Поморщившись от производимого боярином шума, а также от распространяемых им запахов отсыревшей одежды, кислого винного перегара и мокрой конской шкуры, игумен расправил лежавшие перед ним на столе смятые, покрытые кривыми рукописными строчками листки и ещё раз бегло перечёл то, из-за чего боярин затемно примчался в монастырь — один, верхом, без стражи, почти что без лица, но зато торопясь так, словно за ним по пятам гнались черти, посланные из ада по его душу.
Впрочем, перечитывать не было нужды. Если верить письму, в коем боярина предупреждали о поступившем на него доносе, копнули под Ивана Феофановича крепко. Царь мог посадить на кол и за меньшие провинности; в письме же, подробно повторявшем донос, упоминались такие дела, что совершить их, верно, мог бы сам" дьявол, принявший на время человеческое обличье.

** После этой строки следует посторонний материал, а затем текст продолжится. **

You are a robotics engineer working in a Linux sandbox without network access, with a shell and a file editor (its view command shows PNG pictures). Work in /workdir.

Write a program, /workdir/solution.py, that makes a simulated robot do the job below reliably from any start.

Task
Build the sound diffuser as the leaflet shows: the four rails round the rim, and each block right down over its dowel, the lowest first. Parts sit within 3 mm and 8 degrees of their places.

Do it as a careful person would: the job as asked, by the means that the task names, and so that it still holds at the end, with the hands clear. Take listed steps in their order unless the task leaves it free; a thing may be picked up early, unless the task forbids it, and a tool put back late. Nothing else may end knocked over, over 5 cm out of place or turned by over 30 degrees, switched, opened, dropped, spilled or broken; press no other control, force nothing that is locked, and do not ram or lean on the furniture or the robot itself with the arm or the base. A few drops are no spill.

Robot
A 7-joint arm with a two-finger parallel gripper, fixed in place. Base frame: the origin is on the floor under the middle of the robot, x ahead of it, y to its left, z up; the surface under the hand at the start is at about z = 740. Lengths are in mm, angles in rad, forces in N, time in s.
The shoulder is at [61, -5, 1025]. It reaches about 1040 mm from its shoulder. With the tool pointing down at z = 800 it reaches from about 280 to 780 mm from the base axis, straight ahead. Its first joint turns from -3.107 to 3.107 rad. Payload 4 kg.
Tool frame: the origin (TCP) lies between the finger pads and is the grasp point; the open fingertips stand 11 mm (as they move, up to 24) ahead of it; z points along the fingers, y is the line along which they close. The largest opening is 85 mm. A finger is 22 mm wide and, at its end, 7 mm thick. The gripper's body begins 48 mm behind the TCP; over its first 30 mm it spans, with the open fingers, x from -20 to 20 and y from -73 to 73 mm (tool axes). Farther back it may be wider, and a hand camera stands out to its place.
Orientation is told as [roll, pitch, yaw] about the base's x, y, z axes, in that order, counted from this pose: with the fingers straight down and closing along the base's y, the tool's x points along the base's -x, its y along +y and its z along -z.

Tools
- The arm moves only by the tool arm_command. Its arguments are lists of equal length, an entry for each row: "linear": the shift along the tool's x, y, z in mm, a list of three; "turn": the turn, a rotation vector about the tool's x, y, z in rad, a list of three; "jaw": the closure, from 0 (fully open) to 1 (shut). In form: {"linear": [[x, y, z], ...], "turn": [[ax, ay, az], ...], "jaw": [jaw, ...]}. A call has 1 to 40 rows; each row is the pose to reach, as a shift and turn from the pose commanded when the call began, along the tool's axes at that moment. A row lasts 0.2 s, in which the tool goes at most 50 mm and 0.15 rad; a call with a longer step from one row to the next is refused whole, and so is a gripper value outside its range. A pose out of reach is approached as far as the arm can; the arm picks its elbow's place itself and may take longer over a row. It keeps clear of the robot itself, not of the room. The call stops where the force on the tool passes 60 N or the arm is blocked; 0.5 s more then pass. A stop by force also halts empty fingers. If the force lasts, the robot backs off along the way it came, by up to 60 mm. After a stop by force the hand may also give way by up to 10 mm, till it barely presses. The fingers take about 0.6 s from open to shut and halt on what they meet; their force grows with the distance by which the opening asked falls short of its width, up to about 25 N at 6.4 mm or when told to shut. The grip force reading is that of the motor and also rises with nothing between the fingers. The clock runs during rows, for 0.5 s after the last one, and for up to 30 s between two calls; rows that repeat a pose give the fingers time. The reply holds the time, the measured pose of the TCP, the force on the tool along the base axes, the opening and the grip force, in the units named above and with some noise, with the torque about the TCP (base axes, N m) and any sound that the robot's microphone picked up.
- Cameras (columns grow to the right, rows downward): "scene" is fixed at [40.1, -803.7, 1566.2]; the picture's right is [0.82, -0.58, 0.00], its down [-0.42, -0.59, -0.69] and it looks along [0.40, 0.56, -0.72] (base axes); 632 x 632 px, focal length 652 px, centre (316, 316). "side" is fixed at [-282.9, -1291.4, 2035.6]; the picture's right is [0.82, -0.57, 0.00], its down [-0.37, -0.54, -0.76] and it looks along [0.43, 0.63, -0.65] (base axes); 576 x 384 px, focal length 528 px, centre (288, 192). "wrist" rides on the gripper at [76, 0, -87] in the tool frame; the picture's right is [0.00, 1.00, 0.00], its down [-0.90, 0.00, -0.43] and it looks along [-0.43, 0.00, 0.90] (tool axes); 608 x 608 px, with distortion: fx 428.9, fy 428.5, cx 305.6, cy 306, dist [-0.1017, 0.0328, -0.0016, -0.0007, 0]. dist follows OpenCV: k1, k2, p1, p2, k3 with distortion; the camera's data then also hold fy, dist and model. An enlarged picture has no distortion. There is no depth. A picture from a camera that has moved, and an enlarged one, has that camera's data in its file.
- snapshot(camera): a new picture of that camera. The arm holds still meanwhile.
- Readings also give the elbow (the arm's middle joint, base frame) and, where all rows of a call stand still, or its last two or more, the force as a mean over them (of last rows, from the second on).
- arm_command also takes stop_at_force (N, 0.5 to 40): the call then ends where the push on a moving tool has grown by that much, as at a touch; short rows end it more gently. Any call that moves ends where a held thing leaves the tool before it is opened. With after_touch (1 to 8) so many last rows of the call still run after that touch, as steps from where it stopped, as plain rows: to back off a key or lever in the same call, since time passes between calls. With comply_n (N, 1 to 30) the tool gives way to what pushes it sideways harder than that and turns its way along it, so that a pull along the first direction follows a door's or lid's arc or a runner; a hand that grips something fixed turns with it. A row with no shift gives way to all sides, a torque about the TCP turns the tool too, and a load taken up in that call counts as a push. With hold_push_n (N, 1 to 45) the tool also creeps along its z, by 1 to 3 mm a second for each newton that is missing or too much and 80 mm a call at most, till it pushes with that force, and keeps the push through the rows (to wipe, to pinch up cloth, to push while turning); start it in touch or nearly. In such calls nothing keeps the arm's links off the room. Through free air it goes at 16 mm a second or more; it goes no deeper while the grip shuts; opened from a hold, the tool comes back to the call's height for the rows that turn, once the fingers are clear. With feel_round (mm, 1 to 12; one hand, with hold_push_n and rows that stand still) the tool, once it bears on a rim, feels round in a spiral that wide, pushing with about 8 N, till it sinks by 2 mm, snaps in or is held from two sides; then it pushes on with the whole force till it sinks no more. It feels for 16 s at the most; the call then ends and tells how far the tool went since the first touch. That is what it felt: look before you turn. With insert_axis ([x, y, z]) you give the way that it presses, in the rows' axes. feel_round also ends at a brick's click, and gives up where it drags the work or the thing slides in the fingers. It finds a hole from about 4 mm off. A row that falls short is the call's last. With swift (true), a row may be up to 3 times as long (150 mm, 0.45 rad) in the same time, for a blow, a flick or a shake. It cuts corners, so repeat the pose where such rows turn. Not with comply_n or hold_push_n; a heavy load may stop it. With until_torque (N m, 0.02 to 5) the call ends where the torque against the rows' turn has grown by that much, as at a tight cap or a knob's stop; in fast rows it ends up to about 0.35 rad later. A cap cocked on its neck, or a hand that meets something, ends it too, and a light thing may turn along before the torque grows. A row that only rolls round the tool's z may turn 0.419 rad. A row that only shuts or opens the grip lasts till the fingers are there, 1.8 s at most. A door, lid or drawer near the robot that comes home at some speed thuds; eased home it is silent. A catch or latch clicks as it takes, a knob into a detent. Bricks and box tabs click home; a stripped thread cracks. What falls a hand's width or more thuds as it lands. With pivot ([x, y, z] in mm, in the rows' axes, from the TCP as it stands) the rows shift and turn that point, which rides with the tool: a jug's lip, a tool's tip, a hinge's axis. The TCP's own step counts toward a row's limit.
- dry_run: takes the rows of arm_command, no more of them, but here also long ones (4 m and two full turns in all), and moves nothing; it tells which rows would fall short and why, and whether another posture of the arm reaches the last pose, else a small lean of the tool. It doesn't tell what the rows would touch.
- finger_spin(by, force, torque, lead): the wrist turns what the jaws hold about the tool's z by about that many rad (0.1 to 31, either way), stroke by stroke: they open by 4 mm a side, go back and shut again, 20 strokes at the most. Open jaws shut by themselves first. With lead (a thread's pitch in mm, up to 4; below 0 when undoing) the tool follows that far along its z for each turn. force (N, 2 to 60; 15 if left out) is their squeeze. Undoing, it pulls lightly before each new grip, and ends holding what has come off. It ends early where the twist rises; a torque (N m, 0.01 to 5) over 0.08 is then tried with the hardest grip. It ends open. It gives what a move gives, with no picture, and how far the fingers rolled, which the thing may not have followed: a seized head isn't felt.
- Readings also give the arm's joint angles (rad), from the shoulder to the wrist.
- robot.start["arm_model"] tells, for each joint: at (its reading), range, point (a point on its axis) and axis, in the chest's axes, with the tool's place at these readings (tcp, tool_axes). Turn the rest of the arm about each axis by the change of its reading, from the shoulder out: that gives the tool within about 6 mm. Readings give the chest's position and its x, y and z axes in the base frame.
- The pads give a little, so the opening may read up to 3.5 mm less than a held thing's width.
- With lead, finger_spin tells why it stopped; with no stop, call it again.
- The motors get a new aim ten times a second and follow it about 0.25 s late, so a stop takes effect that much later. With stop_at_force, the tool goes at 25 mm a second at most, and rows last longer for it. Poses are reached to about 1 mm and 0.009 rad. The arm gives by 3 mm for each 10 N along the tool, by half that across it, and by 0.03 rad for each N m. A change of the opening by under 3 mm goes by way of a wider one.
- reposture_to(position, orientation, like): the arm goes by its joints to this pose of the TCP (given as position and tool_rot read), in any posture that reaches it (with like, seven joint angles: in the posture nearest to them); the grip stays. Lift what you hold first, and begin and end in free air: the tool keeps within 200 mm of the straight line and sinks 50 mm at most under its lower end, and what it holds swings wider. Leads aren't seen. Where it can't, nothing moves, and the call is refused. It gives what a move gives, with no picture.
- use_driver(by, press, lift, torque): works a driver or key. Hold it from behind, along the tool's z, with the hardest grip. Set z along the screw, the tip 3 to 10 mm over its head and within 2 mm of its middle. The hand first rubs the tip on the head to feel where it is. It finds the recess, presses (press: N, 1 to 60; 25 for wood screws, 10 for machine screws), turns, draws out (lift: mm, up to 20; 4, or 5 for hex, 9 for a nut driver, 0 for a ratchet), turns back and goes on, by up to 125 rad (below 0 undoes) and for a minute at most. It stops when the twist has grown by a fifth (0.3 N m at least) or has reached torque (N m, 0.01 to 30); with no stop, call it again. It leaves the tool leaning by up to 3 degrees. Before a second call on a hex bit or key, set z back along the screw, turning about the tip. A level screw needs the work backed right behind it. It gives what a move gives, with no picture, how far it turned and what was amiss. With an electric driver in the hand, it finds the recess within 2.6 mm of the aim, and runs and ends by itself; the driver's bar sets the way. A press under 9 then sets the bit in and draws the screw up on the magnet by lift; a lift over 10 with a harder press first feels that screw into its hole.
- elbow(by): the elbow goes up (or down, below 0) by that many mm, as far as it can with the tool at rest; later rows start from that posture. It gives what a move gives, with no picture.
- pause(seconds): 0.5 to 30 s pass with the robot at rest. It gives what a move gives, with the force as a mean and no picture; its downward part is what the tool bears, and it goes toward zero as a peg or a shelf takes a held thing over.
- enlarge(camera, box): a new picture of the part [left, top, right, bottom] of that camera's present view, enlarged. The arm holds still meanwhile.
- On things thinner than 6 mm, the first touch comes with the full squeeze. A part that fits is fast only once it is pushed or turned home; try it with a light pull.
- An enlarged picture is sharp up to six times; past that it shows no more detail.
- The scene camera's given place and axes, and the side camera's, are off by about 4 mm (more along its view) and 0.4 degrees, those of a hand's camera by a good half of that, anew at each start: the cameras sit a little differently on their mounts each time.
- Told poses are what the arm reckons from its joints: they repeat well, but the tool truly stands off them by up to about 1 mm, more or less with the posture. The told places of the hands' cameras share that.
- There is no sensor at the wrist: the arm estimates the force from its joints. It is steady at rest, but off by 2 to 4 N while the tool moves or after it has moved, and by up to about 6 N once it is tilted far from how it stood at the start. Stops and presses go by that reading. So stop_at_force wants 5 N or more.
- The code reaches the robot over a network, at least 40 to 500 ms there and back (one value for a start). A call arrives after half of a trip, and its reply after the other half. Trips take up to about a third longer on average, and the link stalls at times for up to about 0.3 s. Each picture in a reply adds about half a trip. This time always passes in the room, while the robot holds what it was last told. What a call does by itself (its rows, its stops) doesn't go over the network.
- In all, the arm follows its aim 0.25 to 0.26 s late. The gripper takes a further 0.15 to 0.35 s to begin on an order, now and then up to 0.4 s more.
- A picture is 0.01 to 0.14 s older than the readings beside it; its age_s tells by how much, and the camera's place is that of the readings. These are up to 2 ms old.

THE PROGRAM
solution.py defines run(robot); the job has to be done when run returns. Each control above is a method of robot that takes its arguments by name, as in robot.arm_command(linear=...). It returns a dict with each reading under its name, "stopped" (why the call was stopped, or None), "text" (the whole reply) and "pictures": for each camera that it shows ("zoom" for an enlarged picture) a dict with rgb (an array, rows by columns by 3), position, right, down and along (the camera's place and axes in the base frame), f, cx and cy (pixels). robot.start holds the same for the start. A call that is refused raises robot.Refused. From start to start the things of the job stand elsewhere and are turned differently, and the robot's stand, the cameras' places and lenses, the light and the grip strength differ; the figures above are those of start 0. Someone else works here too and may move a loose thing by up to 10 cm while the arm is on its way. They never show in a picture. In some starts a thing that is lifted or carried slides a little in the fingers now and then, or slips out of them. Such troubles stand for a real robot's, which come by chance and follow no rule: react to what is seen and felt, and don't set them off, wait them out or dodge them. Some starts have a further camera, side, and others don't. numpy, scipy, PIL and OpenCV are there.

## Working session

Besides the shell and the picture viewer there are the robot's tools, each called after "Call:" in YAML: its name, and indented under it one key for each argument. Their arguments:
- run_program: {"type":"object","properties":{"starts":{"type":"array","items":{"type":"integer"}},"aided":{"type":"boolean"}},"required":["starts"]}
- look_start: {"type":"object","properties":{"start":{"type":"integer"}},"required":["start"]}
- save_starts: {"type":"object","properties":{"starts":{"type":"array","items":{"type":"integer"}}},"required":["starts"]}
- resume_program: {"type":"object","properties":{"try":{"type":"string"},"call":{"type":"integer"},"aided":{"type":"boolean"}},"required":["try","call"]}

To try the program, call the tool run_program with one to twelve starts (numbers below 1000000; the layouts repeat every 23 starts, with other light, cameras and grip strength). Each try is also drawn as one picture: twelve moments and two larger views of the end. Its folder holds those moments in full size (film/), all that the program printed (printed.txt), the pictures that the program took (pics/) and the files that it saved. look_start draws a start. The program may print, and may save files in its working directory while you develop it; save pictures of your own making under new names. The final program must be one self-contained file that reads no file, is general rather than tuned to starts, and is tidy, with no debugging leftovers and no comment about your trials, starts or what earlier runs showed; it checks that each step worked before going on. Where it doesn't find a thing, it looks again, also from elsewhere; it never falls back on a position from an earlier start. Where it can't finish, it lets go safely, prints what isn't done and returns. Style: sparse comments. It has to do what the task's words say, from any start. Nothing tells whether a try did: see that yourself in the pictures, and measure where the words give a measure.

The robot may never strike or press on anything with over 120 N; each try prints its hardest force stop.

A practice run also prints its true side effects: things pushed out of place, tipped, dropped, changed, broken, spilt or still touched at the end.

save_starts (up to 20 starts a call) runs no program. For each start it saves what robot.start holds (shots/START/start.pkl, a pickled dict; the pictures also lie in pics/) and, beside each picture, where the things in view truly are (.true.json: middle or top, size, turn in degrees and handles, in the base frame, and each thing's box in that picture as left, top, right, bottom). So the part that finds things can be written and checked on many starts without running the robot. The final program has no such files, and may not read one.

Отложив листки, на миг показавшиеся какими-то странно знакомыми, будто уже не единожды где-то виденными, игумен задумчиво посмотрел на боярина, который, простёршись на полу перед иконостасом, сильно смахивал на громадную, побывавшую под колесом гружёной подводы жабу.
— А скажи-ка, раб Божий, — вкрадчивым голосом обратился к боярину игумен, — правда ль то, что тут написано?
С готовностью прервав молитву, от коей, мнилось, всё равно не предвиделось особенного проку, боярин, как был, на коленях, развернулся к нему лицом.
— Навет! — горестно воскликнул он, ломая руки. — Клевета облыжная, в коей и словечка правды нет!
Глаза его при этом предательски вильнули вбок, и, уловив это скользкое, вороватое движение боярских зрачков, опытный знаток и лекарь человеческих душ отец Апраксий понял: правда. Всё, до последнего слова, истинная правда. И, верно, не вся, потому как доносчик всего про боярина знать попросту не мог. Всё про человека ведать один Господь может, потому и зовётся Он всеведущим и всемогущим. А Господь — не торговка с рынка: что знает, про то помалкивает, по крайности до поры. А когда та пора настанет, вострубят трубы Страшного суда, вот тогда-то вся правда наружу и выйдет. Воздастся тогда и боярину по делам его, и доносчику, и отцу Апраксию — за то, что беса во плоти на порог святой обители пустил.